Tempo fa presi spunto da un libro di Sergio Rizzo in tema della mediocrità per riflettere sui concetti di competenza e merito.
Renzo Rosso Docente di Costruzioni idrauliche e marittime e Idrologia a Milano
Secondo Confucio “la mente dell’uomo superiore ha familiarità con la giustizia; la mente dell’uomo mediocre ha familiarità con il guadagno”. Non c’è quindi da stupirsi se il neoliberismo – e la religione unificante del denaro – esaltino il merito e, soprattutto, si prodighino con puntiglio alla sua concreta gestione, santificata dal concetto di eccellenza. E, come già osservò lo stesso Stuart Mill, si valutano talvolta come eccellenti le persone che non fanno assolutamente altro che copiarsi a vicenda.

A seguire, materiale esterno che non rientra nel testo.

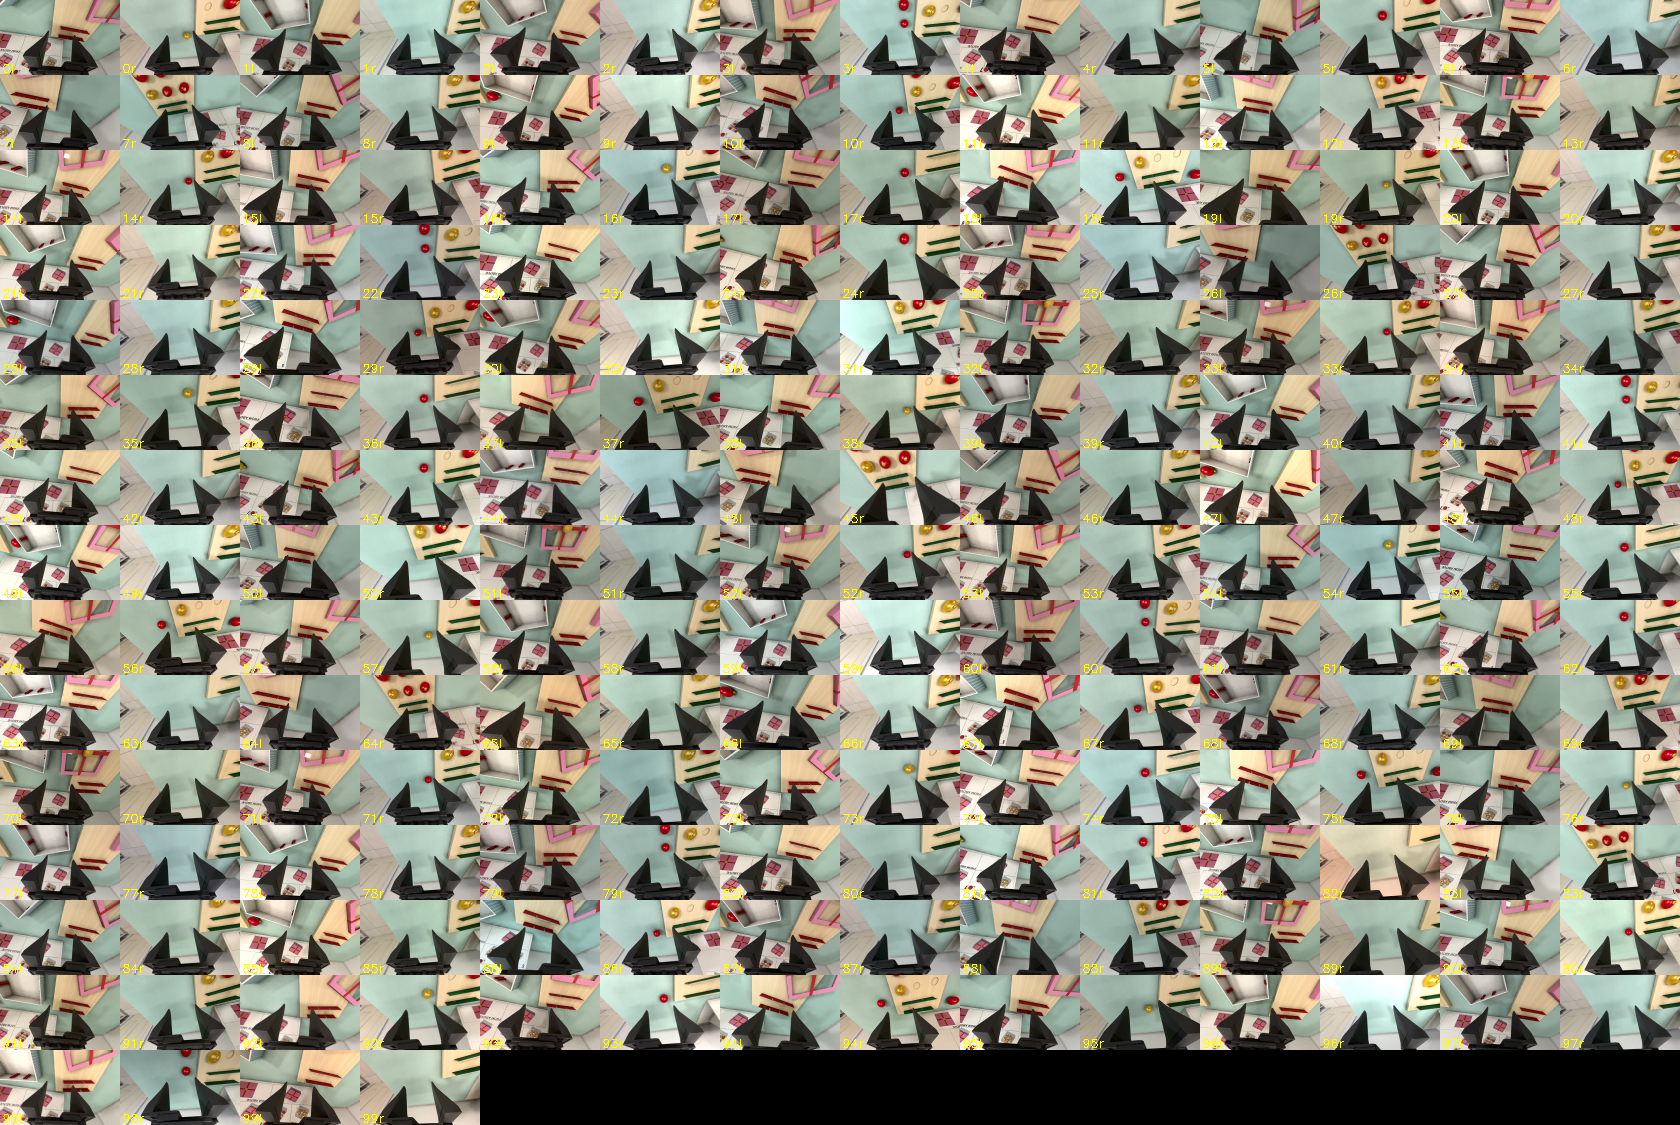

Il progressivo e ossessivo sforzo per valorizzare il merito produce effetti del tutto contrari a quanto auspicabile: conformismo, gerarchie, burocratizzazione. E il principio di Peter, formulato nel 1969 dallo psicologo canadese assieme all’umorista Raymond Hull, afferma che “in una gerarchia, ogni dipendente tende a salire di grado fino al proprio livello di incompetenza”. Perché ciò accada non è necessario che qualcuno sia particolarmente inadeguato: le burocrazie tendono semplicemente a essere peggiori della somma delle loro parti.
In una intervista rilasciata tempo fa, il maggior divulgatore scientifico italiano, Piero Angela, sosteneva che “il problema dell’Italia è un problema morale, che non si può risolvere in cinque minuti. Ogni giorno leggiamo di casi di corruzione. Non sono solo politici, palazzinari, delinquenti: sono anche avvocati, giudici, uomini della guardia di finanza, dipendenti pubblici che truffano lo stato per cui lavorano. Non ci sono punizioni per chi sbaglia. E non ci sono premi per chi merita. Un Paese così non può funzionare. È un Paese morto”.
Come Angela, molti intellettuali implorano una maggiore meritocrazia, a cuore aperto e con buoni argomenti e in vista di obiettivi onesti, del tutto condivisibili. Ma spesso sfugge a costoro l’ingiustizia che il sistema meritocratico può generare nella società, proprio per le difficoltà di applicarlo in modo giusto e partecipato. E tenda a penalizzare l’eterodossia, una componente necessaria dell’ecologia sociale. Più modestamente, a molti cittadini onesti e laboriosi piacerebbe non tanto essere premiati, ma semplicemente non essere puniti dal modello di premi e sanzioni che viene adottato e, di volta in volta, adattato alle circostanze. E a molti sfugge come, almeno in campo scientifico, la valutazione meritocratica, canonizzata dalla primazia del mercato, sia geneticamente in debito con la sponda opposta. Nel 1981, Victor Yanovsky, scienziato sovietico assai allineato al regime, scrisse: “La scientometria […] è di grande importanza per i Paesi socialisti dove le istituzioni scientifiche sono guidate e finanziate dallo stato”.